Q: How did these come about?

A: When BP decided to locate the institute at UC Berkeley, it wasn’t because Berkeley was a leading center of biofuels research. In fact, there were many other centers that got started long before Berkeley. But they chose Berkeley because it is a very distinguished school with a lot of excellent and enthusiastic people whom we believed we could recruit to tackle problems in the area of biofuels. Toste and Balsara are perfect examples – neither of them had worked in any fields related to biofuels or fuels. I consider their accomplishments important examples of the power of encouraging and empowering really talented people to work on tough problems of societal relevance. More generally, I think the EBI has become a useful model of how the intellectual resources of major research universities can be brought to bear on big problems of societal relevance.

Q: Are there some myths about biofuels that you would like to dispel?

A: One myth is that somehow the amount of land available to grow plants that can be used for fuel is in short supply. That is so untrue. The fact is that we pay farmers not to farm more than 30 million acres in the U.S., not to mention the unused land that does not qualify for subsidies. There is a tremendous amount of land available. I would estimate more than 3 billion semiarid acres that are not used for agriculture might be suitable for growing drought-tolerant native plants such as Agave americana that require much less water than the plants used for agriculture.

Q: What happens in five years, when the EBI funding runs out?

A: My personal belief is that EBI will continue beyond 2017, with funding from BP and/or someone else. We are doing something here that is an interesting and important model for a new way of doing things in the university. While a great university like Berkeley has knowledge in just about everything, sometimes, to address big societal problems, you have got to get lots of experts working together.
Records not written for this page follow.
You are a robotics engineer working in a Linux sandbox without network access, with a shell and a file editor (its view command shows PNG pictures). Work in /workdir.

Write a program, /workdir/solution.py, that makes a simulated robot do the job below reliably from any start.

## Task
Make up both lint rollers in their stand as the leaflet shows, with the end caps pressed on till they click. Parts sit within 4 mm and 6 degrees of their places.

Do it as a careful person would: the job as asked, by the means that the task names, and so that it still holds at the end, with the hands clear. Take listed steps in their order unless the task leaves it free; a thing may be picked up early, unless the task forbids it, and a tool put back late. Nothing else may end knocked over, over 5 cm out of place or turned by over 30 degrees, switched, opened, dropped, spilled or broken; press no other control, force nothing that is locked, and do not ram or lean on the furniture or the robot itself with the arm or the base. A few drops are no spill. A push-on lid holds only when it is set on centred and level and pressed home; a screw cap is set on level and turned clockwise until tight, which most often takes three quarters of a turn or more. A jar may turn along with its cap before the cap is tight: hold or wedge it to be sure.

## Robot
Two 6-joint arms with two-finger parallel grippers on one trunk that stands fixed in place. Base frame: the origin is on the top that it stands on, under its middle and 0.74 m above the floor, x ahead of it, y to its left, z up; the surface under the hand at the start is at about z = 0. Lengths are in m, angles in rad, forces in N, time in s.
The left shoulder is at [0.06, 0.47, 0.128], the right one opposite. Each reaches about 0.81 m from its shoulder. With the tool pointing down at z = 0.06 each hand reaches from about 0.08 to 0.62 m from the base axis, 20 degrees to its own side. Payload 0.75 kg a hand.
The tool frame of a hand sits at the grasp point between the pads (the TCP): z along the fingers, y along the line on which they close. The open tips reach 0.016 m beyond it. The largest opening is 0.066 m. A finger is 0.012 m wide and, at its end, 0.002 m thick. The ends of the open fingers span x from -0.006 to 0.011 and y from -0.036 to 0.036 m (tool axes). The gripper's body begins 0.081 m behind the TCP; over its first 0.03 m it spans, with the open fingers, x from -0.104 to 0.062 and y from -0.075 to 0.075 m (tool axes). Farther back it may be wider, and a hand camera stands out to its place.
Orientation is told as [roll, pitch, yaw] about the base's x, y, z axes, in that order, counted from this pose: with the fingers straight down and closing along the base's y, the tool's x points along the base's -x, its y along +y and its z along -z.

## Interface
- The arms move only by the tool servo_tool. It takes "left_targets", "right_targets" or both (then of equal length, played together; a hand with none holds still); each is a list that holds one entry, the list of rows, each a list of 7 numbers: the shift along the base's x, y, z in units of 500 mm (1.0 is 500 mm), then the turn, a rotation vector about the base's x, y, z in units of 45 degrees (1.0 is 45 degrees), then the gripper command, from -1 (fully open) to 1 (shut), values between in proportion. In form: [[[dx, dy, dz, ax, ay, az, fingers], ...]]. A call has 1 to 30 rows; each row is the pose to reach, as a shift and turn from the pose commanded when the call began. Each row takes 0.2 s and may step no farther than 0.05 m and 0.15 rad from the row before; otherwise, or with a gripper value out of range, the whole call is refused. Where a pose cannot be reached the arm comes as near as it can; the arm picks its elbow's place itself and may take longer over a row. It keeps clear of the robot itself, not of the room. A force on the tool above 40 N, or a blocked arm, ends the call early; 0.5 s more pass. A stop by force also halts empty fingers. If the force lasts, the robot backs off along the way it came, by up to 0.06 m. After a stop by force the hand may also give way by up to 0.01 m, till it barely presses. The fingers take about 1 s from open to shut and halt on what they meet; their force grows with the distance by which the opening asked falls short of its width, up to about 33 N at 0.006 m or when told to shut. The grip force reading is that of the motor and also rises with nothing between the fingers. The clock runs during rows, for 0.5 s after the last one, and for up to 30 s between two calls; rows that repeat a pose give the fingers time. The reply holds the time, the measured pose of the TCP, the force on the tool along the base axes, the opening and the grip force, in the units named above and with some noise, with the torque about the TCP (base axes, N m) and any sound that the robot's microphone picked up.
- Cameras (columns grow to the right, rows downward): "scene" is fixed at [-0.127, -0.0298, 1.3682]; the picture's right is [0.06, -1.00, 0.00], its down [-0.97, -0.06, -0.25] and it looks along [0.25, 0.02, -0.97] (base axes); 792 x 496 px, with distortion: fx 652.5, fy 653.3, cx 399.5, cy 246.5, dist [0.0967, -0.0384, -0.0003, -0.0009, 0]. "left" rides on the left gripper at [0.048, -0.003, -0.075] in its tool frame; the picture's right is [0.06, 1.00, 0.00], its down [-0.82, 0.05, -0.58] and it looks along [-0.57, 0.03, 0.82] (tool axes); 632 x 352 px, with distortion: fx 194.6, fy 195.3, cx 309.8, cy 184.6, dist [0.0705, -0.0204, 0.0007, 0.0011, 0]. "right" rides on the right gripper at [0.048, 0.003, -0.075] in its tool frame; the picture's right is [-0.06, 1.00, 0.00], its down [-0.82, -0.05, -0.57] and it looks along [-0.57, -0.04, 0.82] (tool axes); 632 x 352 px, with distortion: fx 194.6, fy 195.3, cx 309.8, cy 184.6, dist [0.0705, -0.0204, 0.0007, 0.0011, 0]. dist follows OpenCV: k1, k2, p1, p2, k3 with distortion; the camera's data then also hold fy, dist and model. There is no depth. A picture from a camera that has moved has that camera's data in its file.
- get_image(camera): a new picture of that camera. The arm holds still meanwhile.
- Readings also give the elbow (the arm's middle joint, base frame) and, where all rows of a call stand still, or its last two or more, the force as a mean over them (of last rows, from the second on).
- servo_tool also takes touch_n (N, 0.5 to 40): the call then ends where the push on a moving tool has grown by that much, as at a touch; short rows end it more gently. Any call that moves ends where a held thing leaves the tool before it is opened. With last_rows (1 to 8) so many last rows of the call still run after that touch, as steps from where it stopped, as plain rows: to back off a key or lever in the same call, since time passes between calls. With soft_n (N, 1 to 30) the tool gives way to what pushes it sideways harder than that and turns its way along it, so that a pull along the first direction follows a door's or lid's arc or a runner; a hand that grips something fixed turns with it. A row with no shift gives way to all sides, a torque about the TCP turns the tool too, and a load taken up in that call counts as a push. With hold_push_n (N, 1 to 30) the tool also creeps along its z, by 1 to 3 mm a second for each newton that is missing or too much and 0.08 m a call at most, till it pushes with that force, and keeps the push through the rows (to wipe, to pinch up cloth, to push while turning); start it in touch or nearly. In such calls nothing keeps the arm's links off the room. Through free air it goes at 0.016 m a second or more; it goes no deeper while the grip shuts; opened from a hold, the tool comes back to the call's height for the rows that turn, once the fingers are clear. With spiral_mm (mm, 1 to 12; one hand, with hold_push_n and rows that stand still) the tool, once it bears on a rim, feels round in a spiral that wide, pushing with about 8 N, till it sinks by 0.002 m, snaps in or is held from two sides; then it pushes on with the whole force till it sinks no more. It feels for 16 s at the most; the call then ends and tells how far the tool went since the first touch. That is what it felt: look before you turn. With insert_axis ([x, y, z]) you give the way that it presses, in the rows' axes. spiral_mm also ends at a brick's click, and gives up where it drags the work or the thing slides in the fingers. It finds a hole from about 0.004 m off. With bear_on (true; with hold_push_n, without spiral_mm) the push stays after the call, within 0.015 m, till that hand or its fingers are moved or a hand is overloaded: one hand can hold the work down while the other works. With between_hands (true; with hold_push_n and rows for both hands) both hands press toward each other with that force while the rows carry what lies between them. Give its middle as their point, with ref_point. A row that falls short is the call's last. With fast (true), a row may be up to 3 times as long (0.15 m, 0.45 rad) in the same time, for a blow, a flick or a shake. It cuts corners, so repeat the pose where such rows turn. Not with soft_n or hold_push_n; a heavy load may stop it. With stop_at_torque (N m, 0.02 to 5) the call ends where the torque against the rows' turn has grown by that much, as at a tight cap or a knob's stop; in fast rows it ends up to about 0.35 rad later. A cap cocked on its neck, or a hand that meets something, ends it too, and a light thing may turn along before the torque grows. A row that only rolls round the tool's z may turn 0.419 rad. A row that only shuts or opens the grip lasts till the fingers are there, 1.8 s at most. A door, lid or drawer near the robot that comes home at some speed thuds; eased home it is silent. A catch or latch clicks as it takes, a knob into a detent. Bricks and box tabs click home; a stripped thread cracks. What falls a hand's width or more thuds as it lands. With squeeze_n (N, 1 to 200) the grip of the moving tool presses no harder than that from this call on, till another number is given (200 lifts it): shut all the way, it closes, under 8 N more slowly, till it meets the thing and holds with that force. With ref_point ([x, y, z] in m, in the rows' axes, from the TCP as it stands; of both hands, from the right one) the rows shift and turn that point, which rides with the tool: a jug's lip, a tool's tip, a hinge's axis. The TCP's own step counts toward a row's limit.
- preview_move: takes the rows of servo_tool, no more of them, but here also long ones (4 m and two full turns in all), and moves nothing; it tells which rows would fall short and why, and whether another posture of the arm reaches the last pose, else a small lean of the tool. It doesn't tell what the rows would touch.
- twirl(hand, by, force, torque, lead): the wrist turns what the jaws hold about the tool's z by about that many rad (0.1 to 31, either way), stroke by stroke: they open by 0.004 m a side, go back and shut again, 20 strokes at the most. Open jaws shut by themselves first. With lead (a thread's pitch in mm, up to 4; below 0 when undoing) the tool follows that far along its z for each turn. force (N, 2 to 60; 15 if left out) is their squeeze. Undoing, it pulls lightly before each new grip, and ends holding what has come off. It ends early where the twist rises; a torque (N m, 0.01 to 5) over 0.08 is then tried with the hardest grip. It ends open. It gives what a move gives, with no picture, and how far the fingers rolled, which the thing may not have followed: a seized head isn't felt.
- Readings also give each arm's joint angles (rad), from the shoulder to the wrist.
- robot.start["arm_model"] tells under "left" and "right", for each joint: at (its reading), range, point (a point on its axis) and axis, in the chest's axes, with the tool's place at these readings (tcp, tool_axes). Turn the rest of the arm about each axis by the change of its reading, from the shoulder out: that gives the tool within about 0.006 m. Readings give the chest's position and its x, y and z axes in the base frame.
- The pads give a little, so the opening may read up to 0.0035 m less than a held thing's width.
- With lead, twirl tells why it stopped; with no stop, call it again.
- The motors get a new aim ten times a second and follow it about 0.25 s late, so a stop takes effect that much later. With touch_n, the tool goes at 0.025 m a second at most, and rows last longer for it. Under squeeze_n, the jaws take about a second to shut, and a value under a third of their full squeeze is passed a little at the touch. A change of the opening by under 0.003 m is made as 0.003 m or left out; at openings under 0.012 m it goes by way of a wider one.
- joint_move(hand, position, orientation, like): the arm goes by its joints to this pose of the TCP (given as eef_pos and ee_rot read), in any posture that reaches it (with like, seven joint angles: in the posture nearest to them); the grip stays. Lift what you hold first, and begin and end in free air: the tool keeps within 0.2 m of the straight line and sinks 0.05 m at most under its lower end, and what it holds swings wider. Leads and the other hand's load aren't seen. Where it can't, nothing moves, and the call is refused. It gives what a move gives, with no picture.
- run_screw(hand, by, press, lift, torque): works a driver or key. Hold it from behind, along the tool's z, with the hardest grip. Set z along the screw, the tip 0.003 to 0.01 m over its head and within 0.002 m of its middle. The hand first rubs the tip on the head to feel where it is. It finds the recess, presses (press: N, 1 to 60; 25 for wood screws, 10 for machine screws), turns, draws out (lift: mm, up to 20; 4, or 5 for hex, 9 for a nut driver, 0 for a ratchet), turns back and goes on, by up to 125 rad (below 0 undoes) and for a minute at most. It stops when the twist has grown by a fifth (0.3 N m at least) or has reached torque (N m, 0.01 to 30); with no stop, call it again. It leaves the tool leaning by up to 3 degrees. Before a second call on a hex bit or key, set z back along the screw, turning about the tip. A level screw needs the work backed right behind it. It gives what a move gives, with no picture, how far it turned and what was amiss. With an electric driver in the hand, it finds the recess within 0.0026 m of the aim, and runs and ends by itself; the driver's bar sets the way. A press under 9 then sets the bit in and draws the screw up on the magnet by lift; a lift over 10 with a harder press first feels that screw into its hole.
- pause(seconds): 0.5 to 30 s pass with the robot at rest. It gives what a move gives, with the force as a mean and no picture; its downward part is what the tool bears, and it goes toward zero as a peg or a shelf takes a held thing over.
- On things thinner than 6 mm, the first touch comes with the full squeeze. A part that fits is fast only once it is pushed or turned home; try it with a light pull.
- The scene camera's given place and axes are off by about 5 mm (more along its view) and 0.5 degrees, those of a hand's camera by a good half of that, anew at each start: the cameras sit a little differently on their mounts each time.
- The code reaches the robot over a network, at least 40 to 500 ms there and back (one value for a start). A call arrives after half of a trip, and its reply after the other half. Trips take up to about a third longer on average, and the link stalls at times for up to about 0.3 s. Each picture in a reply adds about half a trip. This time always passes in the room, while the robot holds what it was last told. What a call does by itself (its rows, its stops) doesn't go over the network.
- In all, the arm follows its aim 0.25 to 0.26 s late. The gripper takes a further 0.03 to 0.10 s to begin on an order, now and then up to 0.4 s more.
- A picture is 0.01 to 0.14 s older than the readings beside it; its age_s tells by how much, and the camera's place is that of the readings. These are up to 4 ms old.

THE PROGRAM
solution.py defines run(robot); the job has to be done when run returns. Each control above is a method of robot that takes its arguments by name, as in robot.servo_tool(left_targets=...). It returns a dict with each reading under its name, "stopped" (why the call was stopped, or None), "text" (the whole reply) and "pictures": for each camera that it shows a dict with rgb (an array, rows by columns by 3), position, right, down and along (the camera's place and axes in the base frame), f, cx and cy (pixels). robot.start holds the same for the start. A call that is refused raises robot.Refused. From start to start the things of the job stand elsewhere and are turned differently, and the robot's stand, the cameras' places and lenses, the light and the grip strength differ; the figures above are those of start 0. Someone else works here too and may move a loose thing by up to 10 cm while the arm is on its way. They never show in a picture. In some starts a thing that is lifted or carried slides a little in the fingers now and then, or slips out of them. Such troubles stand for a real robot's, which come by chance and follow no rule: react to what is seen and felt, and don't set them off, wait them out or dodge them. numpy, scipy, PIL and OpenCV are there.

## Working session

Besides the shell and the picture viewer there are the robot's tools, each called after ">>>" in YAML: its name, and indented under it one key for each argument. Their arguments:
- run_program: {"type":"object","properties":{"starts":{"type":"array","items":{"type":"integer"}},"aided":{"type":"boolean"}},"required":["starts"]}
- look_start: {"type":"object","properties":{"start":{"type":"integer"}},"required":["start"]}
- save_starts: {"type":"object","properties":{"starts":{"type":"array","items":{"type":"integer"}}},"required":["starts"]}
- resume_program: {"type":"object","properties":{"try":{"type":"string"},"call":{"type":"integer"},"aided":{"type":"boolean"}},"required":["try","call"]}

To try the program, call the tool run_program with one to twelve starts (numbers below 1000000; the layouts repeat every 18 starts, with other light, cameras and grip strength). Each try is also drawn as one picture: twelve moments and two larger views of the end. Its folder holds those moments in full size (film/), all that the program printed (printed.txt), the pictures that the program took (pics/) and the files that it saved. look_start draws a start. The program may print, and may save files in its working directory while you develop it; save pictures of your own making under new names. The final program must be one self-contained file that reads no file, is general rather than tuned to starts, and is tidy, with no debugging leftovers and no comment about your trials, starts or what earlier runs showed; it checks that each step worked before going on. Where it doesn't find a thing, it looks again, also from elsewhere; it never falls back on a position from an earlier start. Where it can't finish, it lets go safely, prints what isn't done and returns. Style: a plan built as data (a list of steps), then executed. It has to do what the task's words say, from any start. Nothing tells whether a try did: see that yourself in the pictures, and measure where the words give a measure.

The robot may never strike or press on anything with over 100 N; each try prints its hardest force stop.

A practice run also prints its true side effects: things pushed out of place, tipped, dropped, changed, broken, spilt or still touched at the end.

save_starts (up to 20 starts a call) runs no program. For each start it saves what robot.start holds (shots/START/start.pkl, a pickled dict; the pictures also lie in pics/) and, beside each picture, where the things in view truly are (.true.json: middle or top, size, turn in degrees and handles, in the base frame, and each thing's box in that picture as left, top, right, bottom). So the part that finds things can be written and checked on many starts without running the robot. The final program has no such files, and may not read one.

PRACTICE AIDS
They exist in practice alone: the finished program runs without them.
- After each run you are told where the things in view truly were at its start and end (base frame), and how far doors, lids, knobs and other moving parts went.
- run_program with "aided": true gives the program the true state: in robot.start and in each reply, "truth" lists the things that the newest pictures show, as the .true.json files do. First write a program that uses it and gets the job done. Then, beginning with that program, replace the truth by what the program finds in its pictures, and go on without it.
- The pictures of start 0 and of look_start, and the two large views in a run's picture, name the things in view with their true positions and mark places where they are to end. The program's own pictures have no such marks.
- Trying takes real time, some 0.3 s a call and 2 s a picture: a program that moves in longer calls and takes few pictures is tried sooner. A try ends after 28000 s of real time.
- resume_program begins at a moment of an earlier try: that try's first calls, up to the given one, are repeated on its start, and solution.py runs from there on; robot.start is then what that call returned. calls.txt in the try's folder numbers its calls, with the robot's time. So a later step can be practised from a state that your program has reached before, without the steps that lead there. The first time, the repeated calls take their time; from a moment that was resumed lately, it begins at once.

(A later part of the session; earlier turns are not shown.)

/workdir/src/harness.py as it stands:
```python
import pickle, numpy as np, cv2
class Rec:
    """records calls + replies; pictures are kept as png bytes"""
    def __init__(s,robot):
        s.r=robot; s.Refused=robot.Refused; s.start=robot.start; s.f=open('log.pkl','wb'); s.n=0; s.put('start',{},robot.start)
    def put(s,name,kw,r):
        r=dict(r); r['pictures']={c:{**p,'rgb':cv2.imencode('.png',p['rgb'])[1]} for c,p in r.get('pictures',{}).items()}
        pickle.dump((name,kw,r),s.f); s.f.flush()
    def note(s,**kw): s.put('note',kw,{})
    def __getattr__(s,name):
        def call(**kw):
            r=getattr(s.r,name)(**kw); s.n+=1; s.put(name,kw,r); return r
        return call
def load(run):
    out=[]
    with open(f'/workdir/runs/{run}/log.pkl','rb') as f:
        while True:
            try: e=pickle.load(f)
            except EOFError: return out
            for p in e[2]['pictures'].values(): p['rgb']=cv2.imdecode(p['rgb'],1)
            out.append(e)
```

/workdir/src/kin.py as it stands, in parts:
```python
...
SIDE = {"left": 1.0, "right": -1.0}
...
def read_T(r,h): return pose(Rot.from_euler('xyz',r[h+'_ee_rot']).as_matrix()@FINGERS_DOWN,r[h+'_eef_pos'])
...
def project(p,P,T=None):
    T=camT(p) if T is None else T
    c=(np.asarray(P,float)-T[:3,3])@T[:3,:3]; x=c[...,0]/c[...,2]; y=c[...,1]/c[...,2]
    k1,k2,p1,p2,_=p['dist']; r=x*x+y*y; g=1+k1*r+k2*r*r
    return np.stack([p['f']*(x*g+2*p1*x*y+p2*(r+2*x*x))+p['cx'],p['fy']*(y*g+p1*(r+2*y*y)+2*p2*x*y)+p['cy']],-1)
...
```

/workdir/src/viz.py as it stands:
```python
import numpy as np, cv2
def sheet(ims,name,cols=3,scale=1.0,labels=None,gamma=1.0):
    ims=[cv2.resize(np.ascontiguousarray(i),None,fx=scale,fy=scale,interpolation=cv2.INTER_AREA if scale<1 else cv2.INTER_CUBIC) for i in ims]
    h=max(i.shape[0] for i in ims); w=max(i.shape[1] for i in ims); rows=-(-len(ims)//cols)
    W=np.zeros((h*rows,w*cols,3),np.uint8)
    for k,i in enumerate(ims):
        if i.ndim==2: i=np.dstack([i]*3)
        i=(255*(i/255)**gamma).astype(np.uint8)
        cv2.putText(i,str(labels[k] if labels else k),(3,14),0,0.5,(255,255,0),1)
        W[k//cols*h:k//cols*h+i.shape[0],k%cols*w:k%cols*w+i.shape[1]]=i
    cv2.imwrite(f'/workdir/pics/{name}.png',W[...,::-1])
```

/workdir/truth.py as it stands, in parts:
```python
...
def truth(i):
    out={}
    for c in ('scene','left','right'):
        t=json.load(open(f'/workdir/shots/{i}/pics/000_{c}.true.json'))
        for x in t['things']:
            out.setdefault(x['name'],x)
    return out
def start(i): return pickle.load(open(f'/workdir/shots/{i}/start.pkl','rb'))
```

There was concern at the outset that somehow EBI would be at cross-purposes with the university because of the reliance on industry support. But we are not. We are educating a unique cadre of students, we are creating and disseminating information in the field, and we are minimizing the delay between discovery and application to societal problems because of our close relationship with the sponsor. That is a really key thing, to actually be doing something about the climate and energy problems beyond just hand-wringing. It is a privilege to lead such an organization. I really hope we are setting a good example of how we can marshal a great university like Berkeley to address other societal problems.